= Leonard M. Henny =

Leonard (Melchior) Henny (The Hague, 4 August 1935 – Amsterdam, 17 September 2011) was a Dutch filmmaker, teacher, and writer, known for his socially engaged documentaries, and his pioneering work in the field of visual sociology.

== Work ==

=== Visual sociology ===

In 1978 Henny had started writing on the functions of images in society in a short work, entitled "Film and video in sociology." In 1985 he published a more general seminal paper on visual sociology, entitled "A short history of visual sociology." He started this paper by stipulating the apparent absurdity of the term "visual sociology," arguing:

It somehow implies that there is ‘verbal’ sociology and ‘visual’ sociology. Obviously, however, we never speak of ‘verbal sociologists’ because we all know that a sociologist is, by definition, virtually caught in a Gutenberg Syndrome. Sociologists usually argue with words and figures. Yet this has not always been the case..."

And furthermore about the origin of visualisation in the emerging field of sociology in the late 19th century:
...the first issues of the American Journal of Sociology [established in 1895] published many photographs taken by sociologists and social photographers... In many of the issues of the AJS in the first fifteen years of its existence photos were published mainly to support the articles on social reform. Today we tend to look with some nostalgia and with some scepticism at the use of photographs in the early days of sociology...
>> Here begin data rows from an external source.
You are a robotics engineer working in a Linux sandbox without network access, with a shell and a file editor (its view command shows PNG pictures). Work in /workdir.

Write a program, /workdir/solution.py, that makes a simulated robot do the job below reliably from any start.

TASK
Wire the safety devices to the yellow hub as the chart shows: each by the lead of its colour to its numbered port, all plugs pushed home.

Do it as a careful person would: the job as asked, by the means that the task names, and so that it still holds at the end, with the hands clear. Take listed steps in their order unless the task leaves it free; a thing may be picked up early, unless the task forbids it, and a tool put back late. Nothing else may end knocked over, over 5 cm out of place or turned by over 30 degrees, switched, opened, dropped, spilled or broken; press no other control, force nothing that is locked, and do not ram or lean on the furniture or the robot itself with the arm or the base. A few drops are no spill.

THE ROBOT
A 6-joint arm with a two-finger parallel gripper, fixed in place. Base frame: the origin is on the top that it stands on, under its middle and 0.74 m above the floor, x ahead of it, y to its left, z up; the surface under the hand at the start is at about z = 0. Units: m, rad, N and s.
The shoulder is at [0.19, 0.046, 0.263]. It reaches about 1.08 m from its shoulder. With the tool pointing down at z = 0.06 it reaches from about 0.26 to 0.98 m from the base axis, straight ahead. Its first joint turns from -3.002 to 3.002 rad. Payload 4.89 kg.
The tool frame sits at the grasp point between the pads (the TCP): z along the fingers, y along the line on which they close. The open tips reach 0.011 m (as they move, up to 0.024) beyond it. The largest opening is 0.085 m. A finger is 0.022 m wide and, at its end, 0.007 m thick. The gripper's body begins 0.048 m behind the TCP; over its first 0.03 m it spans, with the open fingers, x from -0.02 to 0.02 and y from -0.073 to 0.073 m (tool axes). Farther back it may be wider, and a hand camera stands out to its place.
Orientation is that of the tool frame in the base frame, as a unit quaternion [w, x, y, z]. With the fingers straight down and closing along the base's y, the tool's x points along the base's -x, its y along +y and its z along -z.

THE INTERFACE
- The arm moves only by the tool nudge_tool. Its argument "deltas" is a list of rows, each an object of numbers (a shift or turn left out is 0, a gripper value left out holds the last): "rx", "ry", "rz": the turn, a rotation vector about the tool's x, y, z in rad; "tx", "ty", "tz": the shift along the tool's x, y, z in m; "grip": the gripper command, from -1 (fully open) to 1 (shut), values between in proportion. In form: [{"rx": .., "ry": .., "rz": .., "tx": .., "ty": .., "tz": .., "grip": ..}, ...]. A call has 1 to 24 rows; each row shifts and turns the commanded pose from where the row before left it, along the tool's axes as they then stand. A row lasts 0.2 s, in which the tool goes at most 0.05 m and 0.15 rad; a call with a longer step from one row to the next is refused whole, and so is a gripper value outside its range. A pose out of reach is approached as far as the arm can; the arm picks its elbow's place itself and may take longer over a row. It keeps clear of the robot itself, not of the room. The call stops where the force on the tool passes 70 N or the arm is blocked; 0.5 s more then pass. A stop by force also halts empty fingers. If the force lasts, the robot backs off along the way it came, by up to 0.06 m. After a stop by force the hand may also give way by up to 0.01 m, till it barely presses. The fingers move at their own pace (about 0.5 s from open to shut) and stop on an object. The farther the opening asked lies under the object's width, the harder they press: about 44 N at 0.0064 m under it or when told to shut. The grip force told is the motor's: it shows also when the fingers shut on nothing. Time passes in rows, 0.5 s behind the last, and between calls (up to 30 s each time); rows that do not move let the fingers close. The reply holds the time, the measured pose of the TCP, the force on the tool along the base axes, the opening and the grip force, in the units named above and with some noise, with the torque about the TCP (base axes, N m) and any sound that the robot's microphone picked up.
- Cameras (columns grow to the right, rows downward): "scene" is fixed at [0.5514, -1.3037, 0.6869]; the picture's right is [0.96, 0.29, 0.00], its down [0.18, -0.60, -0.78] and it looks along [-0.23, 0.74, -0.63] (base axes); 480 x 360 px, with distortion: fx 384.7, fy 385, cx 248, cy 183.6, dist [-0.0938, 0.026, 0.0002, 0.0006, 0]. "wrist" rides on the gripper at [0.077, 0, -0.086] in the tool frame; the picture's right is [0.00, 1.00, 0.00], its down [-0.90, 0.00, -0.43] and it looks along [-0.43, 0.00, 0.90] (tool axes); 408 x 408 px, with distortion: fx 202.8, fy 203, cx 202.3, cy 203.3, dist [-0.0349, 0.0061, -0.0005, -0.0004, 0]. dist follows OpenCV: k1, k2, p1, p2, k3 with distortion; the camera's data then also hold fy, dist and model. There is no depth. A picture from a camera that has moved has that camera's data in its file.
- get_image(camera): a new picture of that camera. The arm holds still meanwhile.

Early social photographers of those days were Lewis Hine and Jacob Riis. And there were succeeded in the 1920s by a new generation of sociologists and photographers such as Walker Evans and Dorothea Lange. Henry (1985) described, that images kept being used in sociological research until in the 1970s a "revival of interest in the function of images in society among sociologists" led to the emerge of visual sociology.

== Movies / documentaries (incomplete) ==

Henny made the following the movies / documentaries:

- In search of Don Quichotte (Spanje, La Mancha, 1959)
- But What Do We Do? (1966)
- Peace Pickets Arrested for Disturbing the Peace (1968)
- Huey! (samen met Sally Pugh, 1968)
- The Resistance (1968)
- Black Power, We're Goin' Survive America (1968)
- Dead Earth (VS, 1970)
- Schitzophrenia of Working for War (VS, 1970)
- Dead End Street? (VS, 1970)
- Why Worry (1972)
- Vietnam Veteran (samen met Kees Hin 1970–1973)
- Getting It Together (samen met Jan Boon, 1973)
- The Maori land struggle (New Zealand, 1980)
- How nations Televise Each Other (Nederland en VS, 1984)
- Video Eyes - Video Ears, Dead Earth en Giftaal (1988)
- Desenkadena (samen met Gloria Lowe, 2000)

== Selected publications ==

- Henny, Leonard M. Film and video in sociology. Utrecht, University of Utrecht
- Henny, Leonard M. Raising Consciousness through Film: Audio-visual Media and International Development Education, Utrecht 1980.

Articles, a selection:

- Henny, Leonard M. "A short history of visual sociology." Current Sociology 34.3 (1986): 1–4; Reprinted in Jason Hughes ed. SAGE Visual Methods, (2012), p. 1-4
- Henny, Leonard M. "Use the Media to Reach the People: Social Sculpture," Critical Sociology 1(2) p. 4-4, 1970.
- Henny, Leonard M. "Films as a Weapons in the Struggle to Liberate the American Mind," Critical Sociology 1(2), p. 5-5, 1970.